Les dispositions du deuxième alinéa s’appliquent également au contrat de sous-traitance industrielle lorsque le maître de l’ouvrage connaît son existence, nonobstant l’absence du sous-traitant sur le chantier. Les dispositions du troisième alinéa s’appliquent également au contrat de sous-traitance industrielle.
20- En l’espèce, dès lors que la cour écarte l’existence d’un contrat de sous-traitance entre la société GTMA et la société DMA, au regard de la nature de la prestation fournie par celle-ci, les dispositions de l’article 14-1 précité ne peuvent être utilement invoquées au soutien de l’action en responsabilité.
Au surplus, il ne ressort nullement des pièces produites que la société Etoile [Localité 5] ait eu connaissance de l’intervention de la société DMA sur le chantier, ni comme sous-traitante, ni même au titre d’un contrat de fourniture d’armatures.
21- Il convient donc en définitive de débouter la société DMA de l’ensemble de ses demandes.
Sur les demandes accessoires :
22- Il est équitable d’allouer à la société Etoile [Localité 5] une indemnité de 1500 euros sur le fondement de l’article 700 du code de procédure civile.
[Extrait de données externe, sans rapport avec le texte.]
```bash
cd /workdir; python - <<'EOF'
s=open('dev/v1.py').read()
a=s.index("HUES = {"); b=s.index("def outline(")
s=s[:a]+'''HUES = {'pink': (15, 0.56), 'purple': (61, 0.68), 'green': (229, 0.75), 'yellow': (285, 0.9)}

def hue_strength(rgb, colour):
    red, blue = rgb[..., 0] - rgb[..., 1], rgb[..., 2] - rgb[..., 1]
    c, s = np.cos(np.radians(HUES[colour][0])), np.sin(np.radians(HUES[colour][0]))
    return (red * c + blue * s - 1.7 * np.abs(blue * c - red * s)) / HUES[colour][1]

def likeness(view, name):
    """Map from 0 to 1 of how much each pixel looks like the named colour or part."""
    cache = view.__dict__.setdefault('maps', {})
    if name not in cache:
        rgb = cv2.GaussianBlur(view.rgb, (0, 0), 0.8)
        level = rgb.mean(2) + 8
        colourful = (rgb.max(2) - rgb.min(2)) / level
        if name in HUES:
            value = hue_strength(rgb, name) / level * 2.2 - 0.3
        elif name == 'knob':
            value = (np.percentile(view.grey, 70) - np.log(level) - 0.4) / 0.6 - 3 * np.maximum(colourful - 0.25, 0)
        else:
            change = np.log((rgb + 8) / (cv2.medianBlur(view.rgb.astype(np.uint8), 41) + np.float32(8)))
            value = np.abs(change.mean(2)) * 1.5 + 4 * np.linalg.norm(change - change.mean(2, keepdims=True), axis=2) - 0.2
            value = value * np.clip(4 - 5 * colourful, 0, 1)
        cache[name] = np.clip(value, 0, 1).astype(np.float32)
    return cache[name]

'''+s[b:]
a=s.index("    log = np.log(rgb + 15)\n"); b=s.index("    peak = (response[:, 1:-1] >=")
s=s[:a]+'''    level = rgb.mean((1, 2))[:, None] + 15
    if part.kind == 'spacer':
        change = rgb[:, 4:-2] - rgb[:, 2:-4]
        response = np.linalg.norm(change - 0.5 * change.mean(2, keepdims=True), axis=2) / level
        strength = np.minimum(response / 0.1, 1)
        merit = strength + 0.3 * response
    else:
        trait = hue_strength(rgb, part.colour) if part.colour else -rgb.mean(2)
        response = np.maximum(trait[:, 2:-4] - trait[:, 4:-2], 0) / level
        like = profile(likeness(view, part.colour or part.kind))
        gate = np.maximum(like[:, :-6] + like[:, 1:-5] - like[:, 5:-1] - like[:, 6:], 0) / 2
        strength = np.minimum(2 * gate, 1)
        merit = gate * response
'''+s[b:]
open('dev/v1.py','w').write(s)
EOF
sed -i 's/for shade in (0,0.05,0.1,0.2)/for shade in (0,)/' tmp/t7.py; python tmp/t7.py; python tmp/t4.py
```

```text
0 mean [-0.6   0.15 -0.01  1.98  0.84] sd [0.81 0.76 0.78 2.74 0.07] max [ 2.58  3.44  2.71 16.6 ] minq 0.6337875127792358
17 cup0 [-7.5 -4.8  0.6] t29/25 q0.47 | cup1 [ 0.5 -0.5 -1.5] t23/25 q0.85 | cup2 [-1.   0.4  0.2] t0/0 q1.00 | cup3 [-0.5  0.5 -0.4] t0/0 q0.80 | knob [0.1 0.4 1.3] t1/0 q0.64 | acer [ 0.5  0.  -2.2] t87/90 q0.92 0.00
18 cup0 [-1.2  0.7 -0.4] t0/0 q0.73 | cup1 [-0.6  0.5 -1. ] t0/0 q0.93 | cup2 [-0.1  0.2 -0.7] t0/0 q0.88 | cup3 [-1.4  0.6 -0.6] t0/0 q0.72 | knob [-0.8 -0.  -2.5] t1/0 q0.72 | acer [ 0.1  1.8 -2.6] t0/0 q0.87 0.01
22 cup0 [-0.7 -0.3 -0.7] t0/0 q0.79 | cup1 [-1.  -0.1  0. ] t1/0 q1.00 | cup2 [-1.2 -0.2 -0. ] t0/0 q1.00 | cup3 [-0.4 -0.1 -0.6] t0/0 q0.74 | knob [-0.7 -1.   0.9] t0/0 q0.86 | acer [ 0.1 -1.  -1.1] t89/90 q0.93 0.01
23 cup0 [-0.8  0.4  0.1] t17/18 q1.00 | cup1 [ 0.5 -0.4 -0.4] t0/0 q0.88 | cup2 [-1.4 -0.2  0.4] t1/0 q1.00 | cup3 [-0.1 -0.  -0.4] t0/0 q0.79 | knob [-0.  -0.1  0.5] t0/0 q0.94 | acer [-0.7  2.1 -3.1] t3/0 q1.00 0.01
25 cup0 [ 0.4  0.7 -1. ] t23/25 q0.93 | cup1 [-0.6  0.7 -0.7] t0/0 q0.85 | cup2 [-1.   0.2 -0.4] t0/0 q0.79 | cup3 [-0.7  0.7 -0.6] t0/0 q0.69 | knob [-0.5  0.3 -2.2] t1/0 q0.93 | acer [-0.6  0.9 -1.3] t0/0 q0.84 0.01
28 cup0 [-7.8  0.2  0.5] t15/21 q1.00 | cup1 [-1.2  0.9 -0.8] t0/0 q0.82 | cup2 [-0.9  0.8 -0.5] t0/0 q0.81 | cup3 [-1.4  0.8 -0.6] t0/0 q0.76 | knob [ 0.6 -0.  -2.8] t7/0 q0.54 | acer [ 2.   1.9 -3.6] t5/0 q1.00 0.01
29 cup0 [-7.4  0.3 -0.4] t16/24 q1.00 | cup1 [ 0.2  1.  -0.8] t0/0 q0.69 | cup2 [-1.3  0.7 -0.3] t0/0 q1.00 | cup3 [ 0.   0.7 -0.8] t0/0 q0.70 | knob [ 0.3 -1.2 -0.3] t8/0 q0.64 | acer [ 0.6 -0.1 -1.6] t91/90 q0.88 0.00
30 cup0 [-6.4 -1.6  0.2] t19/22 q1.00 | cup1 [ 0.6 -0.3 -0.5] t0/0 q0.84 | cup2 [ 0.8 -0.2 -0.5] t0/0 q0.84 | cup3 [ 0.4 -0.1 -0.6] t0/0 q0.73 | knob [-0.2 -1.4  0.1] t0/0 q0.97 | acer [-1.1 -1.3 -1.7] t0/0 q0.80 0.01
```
Partie perdante, la société DMA sera condamnée aux dépens de première instance et d’appel.
PAR CES MOTIFS:
La cour, statuant publiquement, par arrêt réputé contradiuctoire et en dernier ressort:
Infirmant partiellement le jugement,
Déclare la demande en paiement de la société DMA Armatures Aquitaine irrecevable, pour défaut de qualité et d’intérêt à agir, en ce qu’elle a pour objet les factures des 22 février 2019 (11738.82 euros TTC), 28 février 2019 (134.09 euros TTC),
Confirme le jugement pour le surplus de ses dispositions,
Y ajoutant,
Condamne la société DMA Armatures Aquitaine à payer à la société Etoile [Localité 5] la somme de 1500 euros sur le fondement de l’article 700 du code de procédure civile,
Rejette les autres demandes,
Condamne la société DMA Armatures Aquitaine aux dépens d’appel.
Le présent arrêt a été signé par Monsieur Jean-Pierre FRANCO, président, et par Monsieur Hervé GOUDOT, greffier, auquel la minute de la décision a été remise par le magistrat signataire.